Россия начала отставать от этого процесса не в феврале 2022 года. Уже раньше — на волне advanced manufacturing и энергетического перехода — понимание того, зачем и почему это происходит, было точечным, не массовым. «Будущее уже наступило, просто оно неравномерно распределено» — эта формула Уильяма Гибсона работает почти везде. Но там, где плотность этого будущего слишком низка, на следующем витке придется несладко. Нынешний разрыв не создал проблему с нуля — он резко ускорил и углубил то, что уже накапливалось.

Важно и то, что этот разрыв накапливается активно, а не пассивно. Назначение правительственных комиссий по ИИ, состоящих из людей, не понимающих новую реальность, не нейтрально — оно производит симулякр участия, создает видимость движения при фактическом углублении отставания. Те, кто не участвует в формировании новой нормальности, не просто на нее не влияют — они ее не понимают, когда встречают. И это не лечится административным решением.

Из этого вытекает один из самых неудобных выводов для тех, кто сейчас рисует «планы перемен» для России, и не важно — со стороны противников или сторонников власти. Не потому, что их авторы не умны или не искренни. А потому, что эти планы написаны из «до» — из реальности, которой уже нет, людьми, которые не участвовали в том, как менялся мир снаружи. Мир при этом сам еще не завершил своего переустройства — новая конфигурация складывается прямо сейчас. Но складывается без России.
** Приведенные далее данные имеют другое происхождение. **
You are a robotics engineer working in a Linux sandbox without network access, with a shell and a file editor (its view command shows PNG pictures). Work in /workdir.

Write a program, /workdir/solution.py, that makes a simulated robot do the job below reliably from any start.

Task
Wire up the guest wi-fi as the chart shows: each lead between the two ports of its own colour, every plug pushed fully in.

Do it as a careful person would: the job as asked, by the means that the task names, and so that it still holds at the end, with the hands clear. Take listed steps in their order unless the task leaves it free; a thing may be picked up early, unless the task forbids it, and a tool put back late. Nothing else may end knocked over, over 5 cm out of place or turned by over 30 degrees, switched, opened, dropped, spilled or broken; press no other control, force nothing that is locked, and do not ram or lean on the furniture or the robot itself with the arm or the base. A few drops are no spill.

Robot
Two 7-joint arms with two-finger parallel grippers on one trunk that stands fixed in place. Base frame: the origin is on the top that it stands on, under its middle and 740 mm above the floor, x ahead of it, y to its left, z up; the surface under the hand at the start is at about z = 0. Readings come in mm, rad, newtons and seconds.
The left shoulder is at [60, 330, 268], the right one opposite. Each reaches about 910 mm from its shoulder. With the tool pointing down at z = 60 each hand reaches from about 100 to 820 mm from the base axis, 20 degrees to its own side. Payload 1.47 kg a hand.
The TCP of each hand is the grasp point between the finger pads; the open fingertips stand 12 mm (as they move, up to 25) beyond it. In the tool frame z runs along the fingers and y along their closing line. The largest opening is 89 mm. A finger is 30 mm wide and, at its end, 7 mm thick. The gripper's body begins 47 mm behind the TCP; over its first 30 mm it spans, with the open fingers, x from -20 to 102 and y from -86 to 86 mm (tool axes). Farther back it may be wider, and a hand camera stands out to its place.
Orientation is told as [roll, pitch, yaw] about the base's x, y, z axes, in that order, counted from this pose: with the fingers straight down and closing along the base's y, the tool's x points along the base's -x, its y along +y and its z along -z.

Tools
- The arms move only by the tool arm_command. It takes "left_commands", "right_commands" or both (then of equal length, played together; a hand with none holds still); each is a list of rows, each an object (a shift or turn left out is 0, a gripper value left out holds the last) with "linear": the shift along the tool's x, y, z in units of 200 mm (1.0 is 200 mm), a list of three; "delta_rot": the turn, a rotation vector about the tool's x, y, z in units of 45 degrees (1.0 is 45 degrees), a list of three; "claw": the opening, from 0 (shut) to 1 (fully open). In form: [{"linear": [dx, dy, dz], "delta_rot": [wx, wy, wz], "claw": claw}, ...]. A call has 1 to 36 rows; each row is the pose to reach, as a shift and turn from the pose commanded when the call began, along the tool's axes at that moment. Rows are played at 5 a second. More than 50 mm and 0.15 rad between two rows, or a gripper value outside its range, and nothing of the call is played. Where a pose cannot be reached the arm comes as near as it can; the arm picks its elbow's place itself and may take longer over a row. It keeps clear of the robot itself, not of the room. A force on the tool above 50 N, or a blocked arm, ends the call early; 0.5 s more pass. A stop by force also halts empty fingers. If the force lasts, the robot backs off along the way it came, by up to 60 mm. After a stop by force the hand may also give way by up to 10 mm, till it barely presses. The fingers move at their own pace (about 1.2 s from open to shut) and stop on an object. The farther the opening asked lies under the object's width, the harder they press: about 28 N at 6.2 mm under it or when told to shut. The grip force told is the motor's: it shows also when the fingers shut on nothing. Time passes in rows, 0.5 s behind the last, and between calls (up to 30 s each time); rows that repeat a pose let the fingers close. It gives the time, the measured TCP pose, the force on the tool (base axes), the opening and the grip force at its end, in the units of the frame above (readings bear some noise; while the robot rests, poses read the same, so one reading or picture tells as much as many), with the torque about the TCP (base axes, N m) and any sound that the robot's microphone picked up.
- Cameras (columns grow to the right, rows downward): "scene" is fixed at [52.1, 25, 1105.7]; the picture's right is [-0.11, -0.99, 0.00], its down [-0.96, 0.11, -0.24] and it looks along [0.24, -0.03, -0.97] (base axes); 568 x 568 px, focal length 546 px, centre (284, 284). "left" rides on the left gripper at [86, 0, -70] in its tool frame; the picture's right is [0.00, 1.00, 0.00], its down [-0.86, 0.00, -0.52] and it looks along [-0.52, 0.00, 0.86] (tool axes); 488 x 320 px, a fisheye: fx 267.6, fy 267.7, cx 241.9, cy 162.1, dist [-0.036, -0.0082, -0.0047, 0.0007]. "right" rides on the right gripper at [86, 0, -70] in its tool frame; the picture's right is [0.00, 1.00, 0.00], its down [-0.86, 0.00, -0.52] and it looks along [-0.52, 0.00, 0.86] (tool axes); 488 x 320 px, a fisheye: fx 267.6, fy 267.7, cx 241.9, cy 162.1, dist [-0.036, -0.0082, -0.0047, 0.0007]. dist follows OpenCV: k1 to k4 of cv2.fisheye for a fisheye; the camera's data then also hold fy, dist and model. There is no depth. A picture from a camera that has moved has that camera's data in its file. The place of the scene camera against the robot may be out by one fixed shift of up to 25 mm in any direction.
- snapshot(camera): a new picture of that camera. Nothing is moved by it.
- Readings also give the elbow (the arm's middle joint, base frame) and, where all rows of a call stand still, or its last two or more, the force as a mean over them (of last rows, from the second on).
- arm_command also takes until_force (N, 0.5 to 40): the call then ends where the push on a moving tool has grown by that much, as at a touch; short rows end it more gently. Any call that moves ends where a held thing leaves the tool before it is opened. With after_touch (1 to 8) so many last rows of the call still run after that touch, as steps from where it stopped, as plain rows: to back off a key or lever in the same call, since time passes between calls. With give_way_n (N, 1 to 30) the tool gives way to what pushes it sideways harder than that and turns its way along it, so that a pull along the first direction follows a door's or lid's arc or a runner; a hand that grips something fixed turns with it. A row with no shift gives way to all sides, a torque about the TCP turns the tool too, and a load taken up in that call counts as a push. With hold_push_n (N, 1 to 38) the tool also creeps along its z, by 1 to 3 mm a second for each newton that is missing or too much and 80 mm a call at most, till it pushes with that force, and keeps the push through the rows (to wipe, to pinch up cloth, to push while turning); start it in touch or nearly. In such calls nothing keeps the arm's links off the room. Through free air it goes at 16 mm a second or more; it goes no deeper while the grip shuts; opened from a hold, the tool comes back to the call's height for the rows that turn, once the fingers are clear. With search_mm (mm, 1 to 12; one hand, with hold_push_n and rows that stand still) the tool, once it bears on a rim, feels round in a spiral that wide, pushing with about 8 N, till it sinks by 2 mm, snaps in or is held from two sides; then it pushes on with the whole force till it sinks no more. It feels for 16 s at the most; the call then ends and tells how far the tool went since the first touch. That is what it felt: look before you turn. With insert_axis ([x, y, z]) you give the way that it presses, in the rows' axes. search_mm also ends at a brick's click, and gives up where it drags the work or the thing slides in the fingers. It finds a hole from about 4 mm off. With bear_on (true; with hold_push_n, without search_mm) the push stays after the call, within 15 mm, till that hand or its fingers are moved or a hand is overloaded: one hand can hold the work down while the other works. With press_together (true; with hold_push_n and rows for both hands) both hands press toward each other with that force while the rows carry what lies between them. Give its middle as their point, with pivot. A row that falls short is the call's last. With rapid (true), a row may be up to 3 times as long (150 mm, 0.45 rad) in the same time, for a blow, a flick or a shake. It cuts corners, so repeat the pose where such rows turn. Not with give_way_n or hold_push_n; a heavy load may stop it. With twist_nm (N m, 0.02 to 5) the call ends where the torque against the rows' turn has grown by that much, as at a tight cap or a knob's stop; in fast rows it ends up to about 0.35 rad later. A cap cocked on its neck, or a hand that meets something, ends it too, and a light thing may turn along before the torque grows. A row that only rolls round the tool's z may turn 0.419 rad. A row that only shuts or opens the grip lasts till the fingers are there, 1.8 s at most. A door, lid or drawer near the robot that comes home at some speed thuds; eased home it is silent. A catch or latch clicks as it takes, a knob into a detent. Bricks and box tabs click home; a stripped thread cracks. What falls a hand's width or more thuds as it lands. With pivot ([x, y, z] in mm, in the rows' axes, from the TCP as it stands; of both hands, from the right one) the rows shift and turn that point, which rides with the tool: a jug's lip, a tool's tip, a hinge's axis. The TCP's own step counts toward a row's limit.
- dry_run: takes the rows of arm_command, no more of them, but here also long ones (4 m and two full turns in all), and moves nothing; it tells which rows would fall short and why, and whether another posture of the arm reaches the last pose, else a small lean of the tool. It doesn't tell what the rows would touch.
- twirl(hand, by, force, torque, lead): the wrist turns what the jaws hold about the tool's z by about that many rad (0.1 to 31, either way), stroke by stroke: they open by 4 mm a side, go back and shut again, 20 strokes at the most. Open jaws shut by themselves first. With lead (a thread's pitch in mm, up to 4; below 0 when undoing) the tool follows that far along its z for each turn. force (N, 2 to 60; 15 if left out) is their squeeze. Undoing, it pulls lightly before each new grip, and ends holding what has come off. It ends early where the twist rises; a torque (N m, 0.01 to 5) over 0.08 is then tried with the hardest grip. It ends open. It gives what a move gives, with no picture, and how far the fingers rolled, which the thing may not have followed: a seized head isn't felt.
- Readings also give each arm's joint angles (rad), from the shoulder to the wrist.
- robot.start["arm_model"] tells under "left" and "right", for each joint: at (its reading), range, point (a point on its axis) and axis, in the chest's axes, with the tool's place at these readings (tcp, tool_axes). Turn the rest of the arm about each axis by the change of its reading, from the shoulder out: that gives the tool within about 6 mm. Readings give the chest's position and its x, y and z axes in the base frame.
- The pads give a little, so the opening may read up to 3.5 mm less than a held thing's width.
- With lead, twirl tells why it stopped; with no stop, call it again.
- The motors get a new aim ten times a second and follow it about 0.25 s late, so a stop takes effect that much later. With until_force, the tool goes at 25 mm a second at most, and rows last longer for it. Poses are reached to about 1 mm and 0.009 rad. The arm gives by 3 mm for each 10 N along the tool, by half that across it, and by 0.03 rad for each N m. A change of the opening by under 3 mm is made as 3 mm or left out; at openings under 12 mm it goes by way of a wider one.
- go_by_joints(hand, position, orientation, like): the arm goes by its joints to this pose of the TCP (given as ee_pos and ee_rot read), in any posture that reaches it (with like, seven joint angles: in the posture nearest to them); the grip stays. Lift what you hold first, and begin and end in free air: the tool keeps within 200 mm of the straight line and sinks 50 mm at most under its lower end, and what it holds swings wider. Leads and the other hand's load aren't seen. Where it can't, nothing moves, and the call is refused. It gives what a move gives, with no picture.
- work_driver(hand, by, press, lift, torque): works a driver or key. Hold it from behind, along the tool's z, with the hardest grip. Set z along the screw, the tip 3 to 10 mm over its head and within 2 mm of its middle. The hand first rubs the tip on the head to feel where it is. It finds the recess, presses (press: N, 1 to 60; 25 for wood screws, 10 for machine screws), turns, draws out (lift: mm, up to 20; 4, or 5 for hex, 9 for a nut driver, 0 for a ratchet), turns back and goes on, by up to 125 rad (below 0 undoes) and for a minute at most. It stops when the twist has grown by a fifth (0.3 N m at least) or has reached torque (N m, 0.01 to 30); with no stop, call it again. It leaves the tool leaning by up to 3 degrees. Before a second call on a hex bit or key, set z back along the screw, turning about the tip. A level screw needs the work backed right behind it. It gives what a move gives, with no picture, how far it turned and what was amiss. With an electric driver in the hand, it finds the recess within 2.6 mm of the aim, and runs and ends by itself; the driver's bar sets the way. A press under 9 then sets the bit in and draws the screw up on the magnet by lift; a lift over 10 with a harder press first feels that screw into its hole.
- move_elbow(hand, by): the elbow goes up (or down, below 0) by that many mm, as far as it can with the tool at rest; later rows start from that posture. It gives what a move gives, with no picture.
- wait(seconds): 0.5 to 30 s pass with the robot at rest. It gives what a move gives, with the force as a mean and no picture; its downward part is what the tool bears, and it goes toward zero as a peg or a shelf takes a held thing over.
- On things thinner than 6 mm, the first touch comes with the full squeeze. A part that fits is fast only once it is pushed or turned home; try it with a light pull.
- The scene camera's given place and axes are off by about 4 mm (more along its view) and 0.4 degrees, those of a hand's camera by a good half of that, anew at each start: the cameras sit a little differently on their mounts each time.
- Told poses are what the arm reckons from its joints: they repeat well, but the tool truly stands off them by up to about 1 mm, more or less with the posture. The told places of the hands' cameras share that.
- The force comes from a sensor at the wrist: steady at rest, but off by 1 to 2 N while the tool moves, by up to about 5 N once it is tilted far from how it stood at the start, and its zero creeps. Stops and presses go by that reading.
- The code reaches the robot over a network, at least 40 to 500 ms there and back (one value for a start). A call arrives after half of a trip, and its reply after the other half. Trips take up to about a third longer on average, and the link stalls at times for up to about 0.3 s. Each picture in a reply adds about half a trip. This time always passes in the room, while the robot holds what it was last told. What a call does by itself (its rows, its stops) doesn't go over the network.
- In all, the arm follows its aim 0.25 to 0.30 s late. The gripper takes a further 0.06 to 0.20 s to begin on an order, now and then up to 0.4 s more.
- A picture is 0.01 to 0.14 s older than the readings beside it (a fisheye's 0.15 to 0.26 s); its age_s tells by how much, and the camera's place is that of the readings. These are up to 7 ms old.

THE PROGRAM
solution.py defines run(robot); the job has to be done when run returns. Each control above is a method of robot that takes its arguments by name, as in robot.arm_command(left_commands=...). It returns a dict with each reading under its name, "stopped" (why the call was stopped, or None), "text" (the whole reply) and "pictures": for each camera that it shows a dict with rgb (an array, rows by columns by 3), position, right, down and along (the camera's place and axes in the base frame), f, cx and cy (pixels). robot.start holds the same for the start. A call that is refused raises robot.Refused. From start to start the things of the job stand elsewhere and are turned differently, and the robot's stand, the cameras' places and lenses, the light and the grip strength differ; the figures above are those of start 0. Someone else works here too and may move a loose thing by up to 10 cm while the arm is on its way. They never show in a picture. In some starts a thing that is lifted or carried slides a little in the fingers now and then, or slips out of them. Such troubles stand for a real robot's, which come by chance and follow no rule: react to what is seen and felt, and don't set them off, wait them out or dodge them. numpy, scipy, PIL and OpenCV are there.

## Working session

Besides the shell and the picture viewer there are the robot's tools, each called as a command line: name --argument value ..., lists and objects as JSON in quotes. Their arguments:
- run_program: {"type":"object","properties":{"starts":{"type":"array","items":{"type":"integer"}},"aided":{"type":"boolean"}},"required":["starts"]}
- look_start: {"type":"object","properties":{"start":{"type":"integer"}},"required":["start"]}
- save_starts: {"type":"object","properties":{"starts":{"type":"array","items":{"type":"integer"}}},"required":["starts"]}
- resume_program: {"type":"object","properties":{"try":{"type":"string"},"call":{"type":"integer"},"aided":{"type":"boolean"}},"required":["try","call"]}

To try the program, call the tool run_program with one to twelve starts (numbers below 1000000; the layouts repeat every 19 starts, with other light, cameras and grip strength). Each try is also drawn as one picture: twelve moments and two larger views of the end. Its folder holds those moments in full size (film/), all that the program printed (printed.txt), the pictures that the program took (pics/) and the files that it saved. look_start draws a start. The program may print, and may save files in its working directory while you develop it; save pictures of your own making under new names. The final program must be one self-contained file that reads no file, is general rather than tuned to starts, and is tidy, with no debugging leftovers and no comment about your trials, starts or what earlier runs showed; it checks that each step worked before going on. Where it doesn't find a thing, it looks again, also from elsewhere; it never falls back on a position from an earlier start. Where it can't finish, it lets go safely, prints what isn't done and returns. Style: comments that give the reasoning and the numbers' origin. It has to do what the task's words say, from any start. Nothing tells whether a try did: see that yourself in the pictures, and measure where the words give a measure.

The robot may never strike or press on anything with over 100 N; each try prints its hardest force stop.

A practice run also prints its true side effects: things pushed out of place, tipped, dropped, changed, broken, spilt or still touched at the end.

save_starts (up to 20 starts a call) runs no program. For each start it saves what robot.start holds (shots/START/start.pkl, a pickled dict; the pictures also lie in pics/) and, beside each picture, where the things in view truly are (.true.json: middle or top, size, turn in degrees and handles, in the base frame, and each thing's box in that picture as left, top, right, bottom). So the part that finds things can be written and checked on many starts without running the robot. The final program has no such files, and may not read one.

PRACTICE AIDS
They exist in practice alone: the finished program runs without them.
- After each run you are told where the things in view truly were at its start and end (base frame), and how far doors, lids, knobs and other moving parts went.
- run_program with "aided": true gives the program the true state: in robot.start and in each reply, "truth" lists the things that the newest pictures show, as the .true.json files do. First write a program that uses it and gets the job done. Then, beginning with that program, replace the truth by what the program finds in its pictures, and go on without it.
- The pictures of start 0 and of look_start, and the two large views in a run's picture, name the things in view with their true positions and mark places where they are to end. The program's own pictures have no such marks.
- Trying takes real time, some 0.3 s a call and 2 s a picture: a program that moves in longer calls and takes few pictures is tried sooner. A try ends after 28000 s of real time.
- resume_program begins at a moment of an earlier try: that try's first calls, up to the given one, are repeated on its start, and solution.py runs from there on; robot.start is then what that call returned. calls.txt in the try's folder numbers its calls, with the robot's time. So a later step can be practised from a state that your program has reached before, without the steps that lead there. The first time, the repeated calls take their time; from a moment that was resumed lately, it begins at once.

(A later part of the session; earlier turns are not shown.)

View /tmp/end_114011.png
Можно возразить: как же без нее, если войны, ядерное оружие, громкие заявления — всё это невозможно игнорировать? Не надо смешивать разные вещи. Быть фактором, который нельзя не учитывать, и быть участником, которому есть что вложить в общую картину, — это совсем не одно и то же. Россия сегодня присутствует в новом миропорядке скорее как пример оппортунистического поведения, под которое выстраивается защита, как сбой системы, а не как субъект, формирующий ее логику. А значит, и планы перемен, написанные сегодня, рискуют искать ответы на актуальные вопросы в реалиях мира, которого уже нет.

«После» наступит не как момент политического события, или, точнее, не только тогда. Оно наступит как момент столкновения с реальностью, логику которой не знаешь, как читать.

Это может совпасть с политическим переломом, а может прийти позже — когда обнаружится, что свобода есть, а понимания нет. Именно поэтому главной эмоцией «после» скорее всего будет не эйфория освобождения, а растерянность. Не злая, не безнадежная — но глубокая.

И это формирует определенный запрос. Не на героев борьбы с прошлым, чья повестка законсервировала определенный момент времени вместе с его языком и категориями. А на тех, кто умеет объяснять и ориентировать в новой реальности — кто понимает логику мира, в котором предстоит жить, а не только логику мира, который хотелось бы вернуть. Элиты «после», вероятнее всего, придут не из тех, кто готовил программы трансформации, — а из тех, у кого есть инструменты для чтения новой реальности.

Я начал с того, что у меня нет данных — только наблюдения. Этим же, пожалуй, и закончу.

Проблема, о которой шла речь, глубже политической. И политическое «после», каким бы оно ни оказалось, не решит ее автоматически. Поэтому не «завтра», а «послезавтра» — это не пессимизм и не капитуляция. Это точная интуиция о масштабе того, что предстоит. Вопрос не в том, чтобы вернуться туда, где было понятно. Вопрос в том, чтобы войти в мир, который стал другим, — и научиться в нем жить. Это долгий процесс. Он не начнется сам по себе в какой-либо «день икс». И чем яснее мы это понимаем сейчас, тем больше шансов, что «послезавтра» окажется ближе, чем кажется.